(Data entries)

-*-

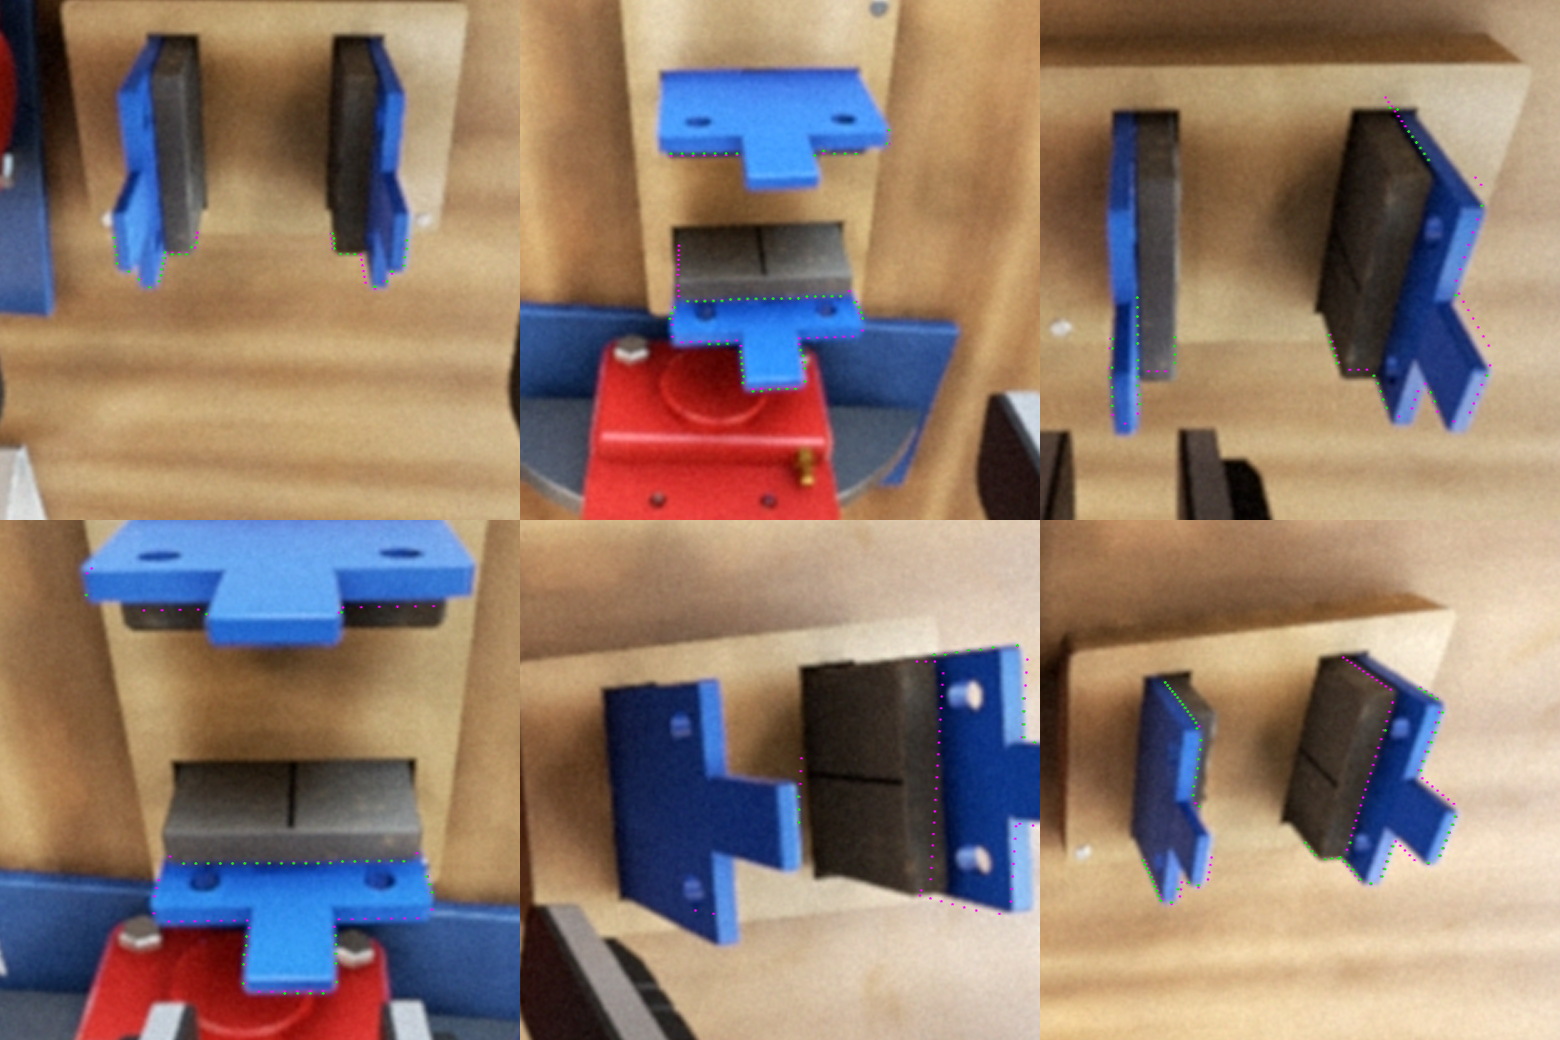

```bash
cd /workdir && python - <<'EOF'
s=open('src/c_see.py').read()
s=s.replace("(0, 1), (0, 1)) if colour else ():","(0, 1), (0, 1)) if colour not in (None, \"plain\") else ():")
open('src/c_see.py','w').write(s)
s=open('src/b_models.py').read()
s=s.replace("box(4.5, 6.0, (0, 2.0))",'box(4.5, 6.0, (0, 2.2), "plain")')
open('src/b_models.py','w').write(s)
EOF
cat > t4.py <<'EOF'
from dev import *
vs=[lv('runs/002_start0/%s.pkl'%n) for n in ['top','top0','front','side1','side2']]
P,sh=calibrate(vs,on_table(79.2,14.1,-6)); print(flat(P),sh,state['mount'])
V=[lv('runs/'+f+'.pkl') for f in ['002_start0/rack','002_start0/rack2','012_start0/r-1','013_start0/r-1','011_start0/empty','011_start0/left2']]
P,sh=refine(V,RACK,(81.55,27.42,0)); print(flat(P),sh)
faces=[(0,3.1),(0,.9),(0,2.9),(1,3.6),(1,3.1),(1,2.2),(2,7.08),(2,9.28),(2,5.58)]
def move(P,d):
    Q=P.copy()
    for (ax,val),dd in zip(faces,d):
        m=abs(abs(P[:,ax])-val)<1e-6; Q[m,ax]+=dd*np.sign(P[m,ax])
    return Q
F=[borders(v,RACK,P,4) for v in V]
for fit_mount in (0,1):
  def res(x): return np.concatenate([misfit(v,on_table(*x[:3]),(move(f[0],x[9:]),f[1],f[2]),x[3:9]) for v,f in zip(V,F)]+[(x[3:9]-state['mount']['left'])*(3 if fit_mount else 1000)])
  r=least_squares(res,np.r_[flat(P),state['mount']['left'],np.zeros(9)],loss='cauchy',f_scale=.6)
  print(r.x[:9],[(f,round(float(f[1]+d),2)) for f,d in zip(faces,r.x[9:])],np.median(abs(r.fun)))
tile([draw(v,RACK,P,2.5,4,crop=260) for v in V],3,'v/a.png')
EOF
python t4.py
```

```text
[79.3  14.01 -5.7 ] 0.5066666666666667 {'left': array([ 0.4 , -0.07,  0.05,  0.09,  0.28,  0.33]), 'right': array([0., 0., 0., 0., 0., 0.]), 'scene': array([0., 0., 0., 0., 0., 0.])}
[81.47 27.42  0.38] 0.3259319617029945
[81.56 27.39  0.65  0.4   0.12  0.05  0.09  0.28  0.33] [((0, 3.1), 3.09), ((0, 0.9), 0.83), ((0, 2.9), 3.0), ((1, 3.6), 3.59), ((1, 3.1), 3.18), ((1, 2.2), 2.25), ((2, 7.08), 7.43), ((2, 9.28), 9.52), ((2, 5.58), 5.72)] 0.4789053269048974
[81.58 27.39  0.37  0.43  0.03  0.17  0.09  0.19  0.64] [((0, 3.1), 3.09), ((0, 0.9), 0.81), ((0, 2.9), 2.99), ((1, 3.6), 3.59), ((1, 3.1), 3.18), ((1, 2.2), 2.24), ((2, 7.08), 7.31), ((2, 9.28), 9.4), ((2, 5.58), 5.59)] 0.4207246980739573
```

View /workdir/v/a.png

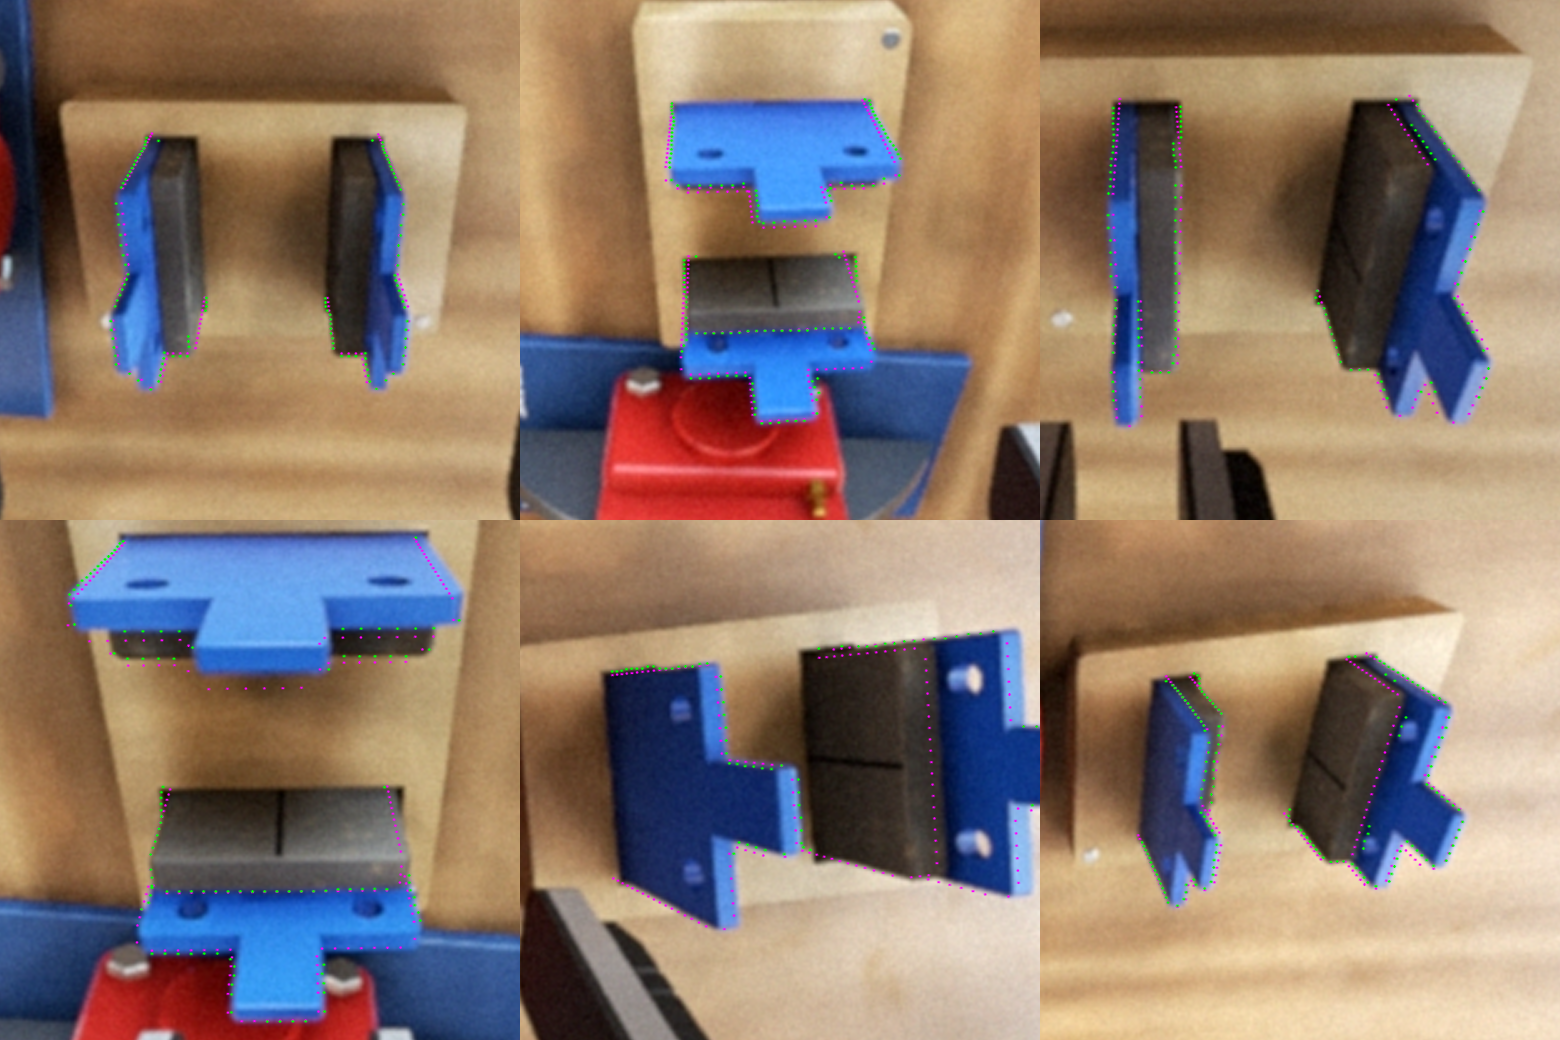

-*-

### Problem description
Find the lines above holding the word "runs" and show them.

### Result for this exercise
vs=[lv('runs/002_start0/%s.pkl'%n) for n in ['top','top0','front','side1','side2']]
V=[lv('runs/'+f+'.pkl') for f in ['002_start0/rack','002_start0/rack2','012_start0/r-1','013_start0/r-1','011_start0/empty','011_start0/left2']]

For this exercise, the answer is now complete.